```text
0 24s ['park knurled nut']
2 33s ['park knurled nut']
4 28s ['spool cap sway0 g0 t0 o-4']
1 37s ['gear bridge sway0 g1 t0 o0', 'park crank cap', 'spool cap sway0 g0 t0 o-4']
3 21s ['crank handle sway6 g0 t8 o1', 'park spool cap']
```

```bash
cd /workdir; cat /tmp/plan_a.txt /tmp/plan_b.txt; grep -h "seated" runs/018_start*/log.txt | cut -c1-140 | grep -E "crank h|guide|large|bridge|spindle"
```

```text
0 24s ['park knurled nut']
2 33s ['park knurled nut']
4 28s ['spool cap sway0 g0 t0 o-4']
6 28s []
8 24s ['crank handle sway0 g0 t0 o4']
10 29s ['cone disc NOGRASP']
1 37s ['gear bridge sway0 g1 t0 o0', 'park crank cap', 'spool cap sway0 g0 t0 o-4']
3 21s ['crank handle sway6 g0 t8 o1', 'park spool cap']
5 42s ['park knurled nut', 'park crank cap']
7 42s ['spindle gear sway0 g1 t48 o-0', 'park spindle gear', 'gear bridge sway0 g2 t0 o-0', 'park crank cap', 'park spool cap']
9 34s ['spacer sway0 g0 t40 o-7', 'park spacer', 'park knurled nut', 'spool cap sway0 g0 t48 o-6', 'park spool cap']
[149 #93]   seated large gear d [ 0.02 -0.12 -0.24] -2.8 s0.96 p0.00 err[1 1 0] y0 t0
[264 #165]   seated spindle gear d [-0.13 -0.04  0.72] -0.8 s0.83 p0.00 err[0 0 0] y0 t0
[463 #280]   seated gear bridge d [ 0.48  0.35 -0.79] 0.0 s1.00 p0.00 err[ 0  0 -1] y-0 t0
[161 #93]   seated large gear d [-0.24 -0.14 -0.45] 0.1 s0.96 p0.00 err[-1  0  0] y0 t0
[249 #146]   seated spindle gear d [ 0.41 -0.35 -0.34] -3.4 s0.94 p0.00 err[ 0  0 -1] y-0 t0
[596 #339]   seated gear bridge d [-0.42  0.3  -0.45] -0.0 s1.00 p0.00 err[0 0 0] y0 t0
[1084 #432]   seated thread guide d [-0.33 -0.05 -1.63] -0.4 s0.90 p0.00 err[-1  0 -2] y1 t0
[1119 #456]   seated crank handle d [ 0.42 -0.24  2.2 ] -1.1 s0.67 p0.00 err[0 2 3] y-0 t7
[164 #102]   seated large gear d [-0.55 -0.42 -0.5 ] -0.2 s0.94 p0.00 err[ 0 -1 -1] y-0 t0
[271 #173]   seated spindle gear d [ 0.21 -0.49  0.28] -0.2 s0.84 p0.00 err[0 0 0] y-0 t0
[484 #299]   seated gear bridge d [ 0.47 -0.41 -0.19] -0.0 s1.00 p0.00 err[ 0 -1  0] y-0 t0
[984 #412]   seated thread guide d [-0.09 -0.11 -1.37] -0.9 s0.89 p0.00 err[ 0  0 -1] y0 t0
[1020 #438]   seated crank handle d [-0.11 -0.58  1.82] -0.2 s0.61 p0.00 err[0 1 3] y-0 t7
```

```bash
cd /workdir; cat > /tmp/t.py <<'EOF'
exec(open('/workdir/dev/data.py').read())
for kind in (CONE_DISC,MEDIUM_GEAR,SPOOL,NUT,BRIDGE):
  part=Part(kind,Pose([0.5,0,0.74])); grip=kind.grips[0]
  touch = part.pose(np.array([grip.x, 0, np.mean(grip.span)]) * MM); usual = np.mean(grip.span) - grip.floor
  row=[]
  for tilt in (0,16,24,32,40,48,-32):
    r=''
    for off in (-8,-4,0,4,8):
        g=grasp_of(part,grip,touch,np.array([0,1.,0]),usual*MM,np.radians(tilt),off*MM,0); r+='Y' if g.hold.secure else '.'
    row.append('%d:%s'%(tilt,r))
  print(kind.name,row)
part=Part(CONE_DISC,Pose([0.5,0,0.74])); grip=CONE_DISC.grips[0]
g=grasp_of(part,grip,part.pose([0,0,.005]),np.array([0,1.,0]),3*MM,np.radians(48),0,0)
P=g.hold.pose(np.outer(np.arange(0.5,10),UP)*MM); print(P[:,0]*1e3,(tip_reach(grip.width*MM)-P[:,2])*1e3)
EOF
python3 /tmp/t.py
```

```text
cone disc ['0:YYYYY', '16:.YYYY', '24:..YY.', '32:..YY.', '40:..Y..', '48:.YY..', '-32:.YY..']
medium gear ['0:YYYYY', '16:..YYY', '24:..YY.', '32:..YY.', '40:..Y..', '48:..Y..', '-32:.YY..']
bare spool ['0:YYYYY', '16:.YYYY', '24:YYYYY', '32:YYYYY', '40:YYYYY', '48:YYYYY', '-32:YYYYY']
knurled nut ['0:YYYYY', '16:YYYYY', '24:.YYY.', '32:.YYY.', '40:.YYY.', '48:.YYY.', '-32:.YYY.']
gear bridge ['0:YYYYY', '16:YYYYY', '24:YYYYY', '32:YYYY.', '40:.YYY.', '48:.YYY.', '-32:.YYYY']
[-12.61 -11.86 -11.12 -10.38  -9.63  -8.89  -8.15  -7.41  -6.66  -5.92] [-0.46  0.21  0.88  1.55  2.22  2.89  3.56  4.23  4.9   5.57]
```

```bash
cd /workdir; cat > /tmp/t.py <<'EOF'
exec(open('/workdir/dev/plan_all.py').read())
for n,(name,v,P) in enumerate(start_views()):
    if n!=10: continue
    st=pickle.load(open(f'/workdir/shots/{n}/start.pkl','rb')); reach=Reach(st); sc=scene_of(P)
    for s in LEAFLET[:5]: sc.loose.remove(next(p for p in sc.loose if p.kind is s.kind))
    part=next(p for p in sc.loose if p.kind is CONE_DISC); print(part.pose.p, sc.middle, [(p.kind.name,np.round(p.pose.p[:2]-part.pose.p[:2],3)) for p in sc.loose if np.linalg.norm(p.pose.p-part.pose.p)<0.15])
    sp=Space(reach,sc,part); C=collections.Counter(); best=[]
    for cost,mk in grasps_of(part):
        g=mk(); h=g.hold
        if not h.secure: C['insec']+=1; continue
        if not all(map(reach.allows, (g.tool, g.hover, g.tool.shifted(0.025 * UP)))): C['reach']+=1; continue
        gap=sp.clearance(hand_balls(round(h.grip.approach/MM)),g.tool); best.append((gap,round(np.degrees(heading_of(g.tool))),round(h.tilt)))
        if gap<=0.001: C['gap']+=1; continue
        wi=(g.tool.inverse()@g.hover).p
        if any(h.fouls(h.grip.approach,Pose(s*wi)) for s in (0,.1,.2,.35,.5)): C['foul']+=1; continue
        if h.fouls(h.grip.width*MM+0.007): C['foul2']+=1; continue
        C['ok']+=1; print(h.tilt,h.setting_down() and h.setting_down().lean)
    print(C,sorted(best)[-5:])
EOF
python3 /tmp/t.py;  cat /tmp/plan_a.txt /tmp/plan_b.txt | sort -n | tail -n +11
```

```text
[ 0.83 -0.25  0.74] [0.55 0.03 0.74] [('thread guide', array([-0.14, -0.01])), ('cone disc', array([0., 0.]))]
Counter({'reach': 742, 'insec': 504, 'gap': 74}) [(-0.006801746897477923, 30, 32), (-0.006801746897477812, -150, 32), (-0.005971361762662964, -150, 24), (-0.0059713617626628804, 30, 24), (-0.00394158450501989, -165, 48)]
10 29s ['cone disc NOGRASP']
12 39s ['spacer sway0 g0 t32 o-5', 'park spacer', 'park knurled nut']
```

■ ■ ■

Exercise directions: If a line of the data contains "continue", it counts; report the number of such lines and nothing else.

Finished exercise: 6